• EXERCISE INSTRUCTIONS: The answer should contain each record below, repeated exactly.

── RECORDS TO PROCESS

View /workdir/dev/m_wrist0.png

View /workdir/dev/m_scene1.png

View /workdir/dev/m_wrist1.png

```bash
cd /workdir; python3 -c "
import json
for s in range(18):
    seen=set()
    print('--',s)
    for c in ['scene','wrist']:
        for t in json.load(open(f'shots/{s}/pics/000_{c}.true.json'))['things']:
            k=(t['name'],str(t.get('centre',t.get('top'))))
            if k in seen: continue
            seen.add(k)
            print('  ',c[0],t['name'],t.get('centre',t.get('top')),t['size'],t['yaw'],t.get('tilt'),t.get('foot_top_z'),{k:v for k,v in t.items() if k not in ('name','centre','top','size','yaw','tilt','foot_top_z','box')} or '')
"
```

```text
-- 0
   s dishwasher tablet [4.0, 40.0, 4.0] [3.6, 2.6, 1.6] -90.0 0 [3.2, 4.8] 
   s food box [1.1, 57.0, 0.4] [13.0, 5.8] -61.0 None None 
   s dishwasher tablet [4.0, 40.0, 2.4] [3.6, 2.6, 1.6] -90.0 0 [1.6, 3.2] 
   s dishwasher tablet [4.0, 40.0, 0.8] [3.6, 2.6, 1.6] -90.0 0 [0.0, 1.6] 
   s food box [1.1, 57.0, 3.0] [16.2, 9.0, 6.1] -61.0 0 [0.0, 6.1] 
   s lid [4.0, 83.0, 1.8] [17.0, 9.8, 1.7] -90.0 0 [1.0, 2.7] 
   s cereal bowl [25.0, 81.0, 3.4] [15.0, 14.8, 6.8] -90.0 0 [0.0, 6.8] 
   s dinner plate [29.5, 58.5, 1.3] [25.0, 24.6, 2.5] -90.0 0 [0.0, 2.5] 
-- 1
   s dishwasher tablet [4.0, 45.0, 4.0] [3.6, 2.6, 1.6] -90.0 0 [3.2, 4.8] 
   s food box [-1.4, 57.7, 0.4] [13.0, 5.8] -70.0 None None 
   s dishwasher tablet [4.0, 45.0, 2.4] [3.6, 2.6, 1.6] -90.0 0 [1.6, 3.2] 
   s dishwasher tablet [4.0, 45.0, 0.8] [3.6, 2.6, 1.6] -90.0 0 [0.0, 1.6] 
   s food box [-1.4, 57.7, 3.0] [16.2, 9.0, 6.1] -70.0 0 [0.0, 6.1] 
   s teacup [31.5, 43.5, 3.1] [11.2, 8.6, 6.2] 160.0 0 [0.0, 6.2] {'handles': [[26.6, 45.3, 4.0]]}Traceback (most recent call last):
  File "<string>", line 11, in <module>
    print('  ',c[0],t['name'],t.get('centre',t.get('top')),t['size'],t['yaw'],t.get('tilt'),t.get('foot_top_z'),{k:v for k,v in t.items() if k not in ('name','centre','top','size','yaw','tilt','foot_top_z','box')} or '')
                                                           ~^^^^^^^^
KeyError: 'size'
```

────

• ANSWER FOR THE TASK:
View /workdir/dev/m_wrist0.png

View /workdir/dev/m_scene1.png

View /workdir/dev/m_wrist1.png

```bash
cd /workdir; python3 -c "
import json
for s in range(18):
    seen=set()
    print('--',s)
    for c in ['scene','wrist']:
        for t in json.load(open(f'shots/{s}/pics/000_{c}.true.json'))['things']:
            k=(t['name'],str(t.get('centre',t.get('top'))))
            if k in seen: continue
            seen.add(k)
            print('  ',c[0],t['name'],t.get('centre',t.get('top')),t['size'],t['yaw'],t.get('tilt'),t.get('foot_top_z'),{k:v for k,v in t.items() if k not in ('name','centre','top','size','yaw','tilt','foot_top_z','box')} or '')
"
```

```text
-- 0
   s dishwasher tablet [4.0, 40.0, 4.0] [3.6, 2.6, 1.6] -90.0 0 [3.2, 4.8] 
   s food box [1.1, 57.0, 0.4] [13.0, 5.8] -61.0 None None 
   s dishwasher tablet [4.0, 40.0, 2.4] [3.6, 2.6, 1.6] -90.0 0 [1.6, 3.2] 
   s dishwasher tablet [4.0, 40.0, 0.8] [3.6, 2.6, 1.6] -90.0 0 [0.0, 1.6] 
   s food box [1.1, 57.0, 3.0] [16.2, 9.0, 6.1] -61.0 0 [0.0, 6.1] 
   s lid [4.0, 83.0, 1.8] [17.0, 9.8, 1.7] -90.0 0 [1.0, 2.7] 
   s cereal bowl [25.0, 81.0, 3.4] [15.0, 14.8, 6.8] -90.0 0 [0.0, 6.8] 
   s dinner plate [29.5, 58.5, 1.3] [25.0, 24.6, 2.5] -90.0 0 [0.0, 2.5] 
-- 1
   s dishwasher tablet [4.0, 45.0, 4.0] [3.6, 2.6, 1.6] -90.0 0 [3.2, 4.8] 
   s food box [-1.4, 57.7, 0.4] [13.0, 5.8] -70.0 None None 
   s dishwasher tablet [4.0, 45.0, 2.4] [3.6, 2.6, 1.6] -90.0 0 [1.6, 3.2] 
   s dishwasher tablet [4.0, 45.0, 0.8] [3.6, 2.6, 1.6] -90.0 0 [0.0, 1.6] 
   s food box [-1.4, 57.7, 3.0] [16.2, 9.0, 6.1] -70.0 0 [0.0, 6.1] 
   s teacup [31.5, 43.5, 3.1] [11.2, 8.6, 6.2] 160.0 0 [0.0, 6.2] {'handles': [[26.6, 45.3, 4.0]]}Traceback (most recent call last):
  File "<string>", line 11, in <module>
    print('  ',c[0],t['name'],t.get('centre',t.get('top')),t['size'],t['yaw'],t.get('tilt'),t.get('foot_top_z'),{k:v for k,v in t.items() if k not in ('name','centre','top','size','yaw','tilt','foot_top_z','box')} or '')
                                                           ~^^^^^^^^
KeyError: 'size'
```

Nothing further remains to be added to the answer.